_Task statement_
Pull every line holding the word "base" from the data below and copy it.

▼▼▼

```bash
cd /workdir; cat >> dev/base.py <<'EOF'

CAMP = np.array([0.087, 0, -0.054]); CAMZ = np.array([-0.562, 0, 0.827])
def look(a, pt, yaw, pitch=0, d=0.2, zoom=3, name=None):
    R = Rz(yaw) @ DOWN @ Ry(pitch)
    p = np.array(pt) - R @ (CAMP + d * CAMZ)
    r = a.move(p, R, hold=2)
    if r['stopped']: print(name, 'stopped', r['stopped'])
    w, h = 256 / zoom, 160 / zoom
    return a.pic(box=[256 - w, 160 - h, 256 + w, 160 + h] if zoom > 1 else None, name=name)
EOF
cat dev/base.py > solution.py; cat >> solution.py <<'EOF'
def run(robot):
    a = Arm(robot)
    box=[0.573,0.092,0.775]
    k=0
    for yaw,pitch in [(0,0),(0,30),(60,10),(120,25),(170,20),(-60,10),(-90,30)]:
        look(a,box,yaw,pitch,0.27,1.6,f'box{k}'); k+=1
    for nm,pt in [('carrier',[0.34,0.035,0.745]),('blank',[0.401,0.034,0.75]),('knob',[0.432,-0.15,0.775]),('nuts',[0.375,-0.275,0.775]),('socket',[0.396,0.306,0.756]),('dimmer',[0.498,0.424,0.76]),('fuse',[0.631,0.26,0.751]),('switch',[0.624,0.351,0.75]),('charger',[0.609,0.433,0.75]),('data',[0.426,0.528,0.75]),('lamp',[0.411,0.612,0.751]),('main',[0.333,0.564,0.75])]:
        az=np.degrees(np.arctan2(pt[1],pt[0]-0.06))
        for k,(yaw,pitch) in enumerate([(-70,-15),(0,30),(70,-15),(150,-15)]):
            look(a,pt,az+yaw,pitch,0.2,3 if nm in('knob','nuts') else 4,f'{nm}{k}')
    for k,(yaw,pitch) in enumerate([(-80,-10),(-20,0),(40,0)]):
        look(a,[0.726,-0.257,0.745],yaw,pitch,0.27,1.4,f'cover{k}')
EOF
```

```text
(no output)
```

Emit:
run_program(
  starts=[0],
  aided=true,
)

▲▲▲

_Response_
cd /workdir; cat >> dev/base.py <<'EOF'
cat dev/base.py > solution.py; cat >> solution.py <<'EOF'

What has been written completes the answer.